Embora que os casos sejam denunciados à RPAA, o trabalho dos voluntários continua limitado. Isso porque eles não são autoridades, apenas um grupo não governamental que só há um ano e meio passou a receber uma verba da Prefeitura com a qual consegue diminuir o custo das castrações. Fora isso, o trabalho de punir, alertar, ou mesmo tomar um animal em situação de maus tratos de alguém, não cabe aos voluntários.

A situação seria reversa se a cidade possuísse um conselho municipal de proteção animal, o que ainda não existe.

“A sociedade ainda não entendeu que o cuidado com os animais é algo que beneficia a todos. Porque no momento que tiver um surto de zoonose a culpa será de quem? É por isso que se precisa de um trabalho preventivo”, pontua o voluntário Nivaldo Lima.

Devido à falta de recursos e apoio, o trabalho da RPAA se limita às castrações que foram barateadas a R$ 60 nos casos de animais cujos donos tenham carência. Fora da ONG, por exemplo, o custo pode ultrapassar a R$ 300, dependendo do tamanho do animal.

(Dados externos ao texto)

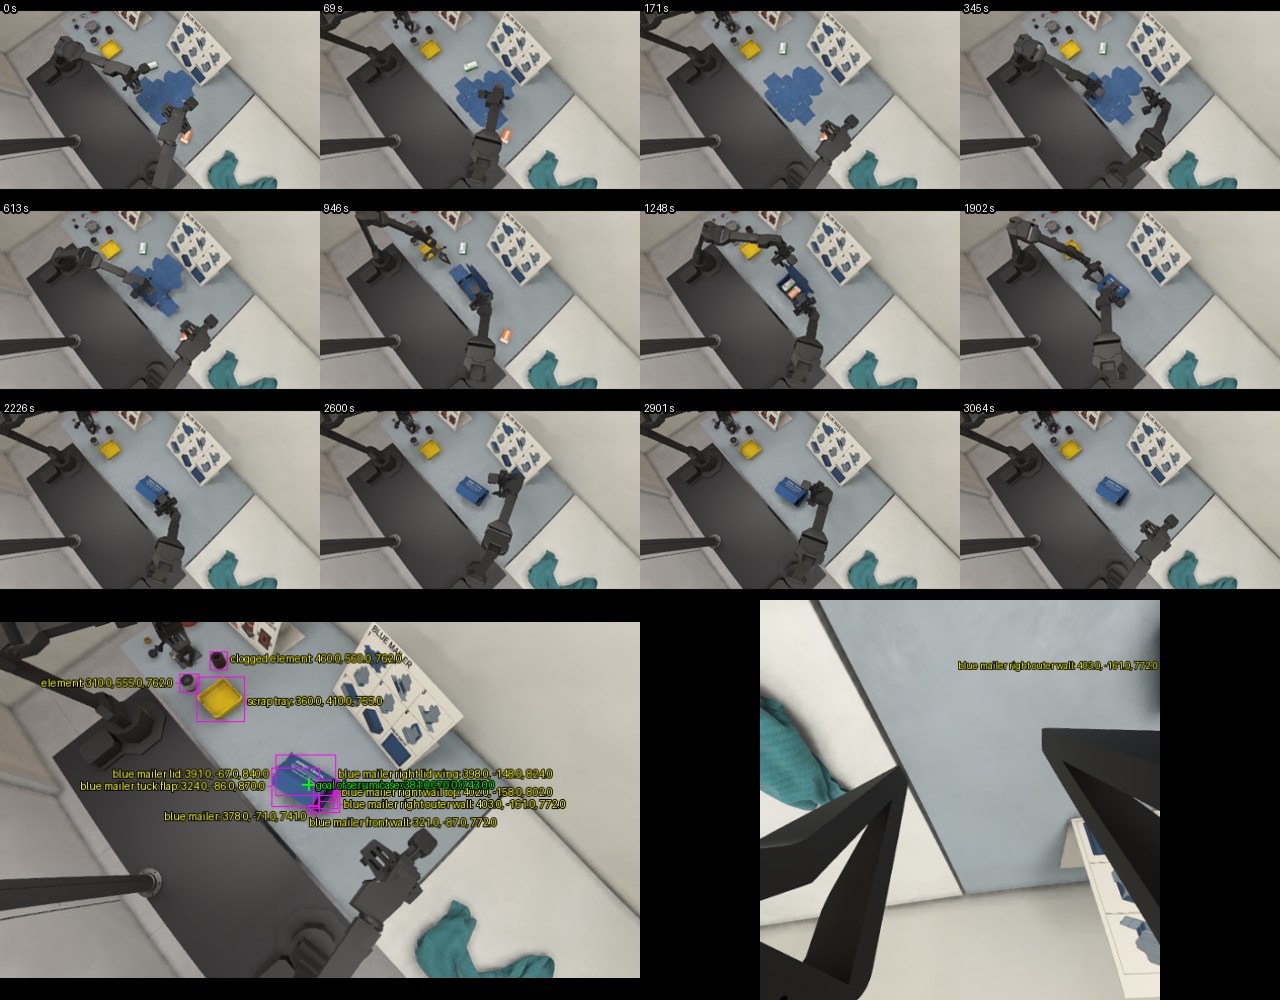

Hoje a ONG já tem 80 animais na espera para fazer a cirurgia. Além disso os voluntários trabalham na feira de adoção da RPAA que acontece junto da Feira Livre, aos domingos, das 8 às 12h30.  Segundo Liana, a cada feira são adotados em média cerca de 10 animais, em um ano o número ultrapassa 500.

Já os resgates não competem a ONG, mas sim aos protetores individuais que tomam essa inciativa.

Críticas

Apesar do trabalho, os voluntários ainda lidam com comentários que desmerecem a ação. O mais comum é: “Com tanta gente precisando de ajuda por que é que vocês ajudam animais?”. Mas a resposta é à altura da ignorância. “Pessoas que falam assim não são capazes de lidar com as próprias crianças, e dizem isso para tapar uma frustração pessoal”, esclarece Regina.

Isso porque ser um protetor dos animais para eles é algo que corre nas veias e se mistura com paixão.  Como frisa Carlos: “Animal tem sentimento, pensa… só não fala. Por isso precisa de uma voz que fale por eles. E a única coisa que nos difere deles é a pata. A nossa é desenvolvida. E por isso conseguimos aprender a fazer as coisas mediante o tato. Eles não, então precisam ser respeitados.”

Filantrópico

Nenhum dos voluntários da RPAA recebe pelo trabalho que faz. O próprio dinheiro das castrações é direcionado aos veterinários que fazem a cirurgia, por isso a ONG não conta com caixa. Hoje eles precisam de rações, potes, e sobretudo de pessoas dispostas a adotarem e a se unirem na causa de proteção animal.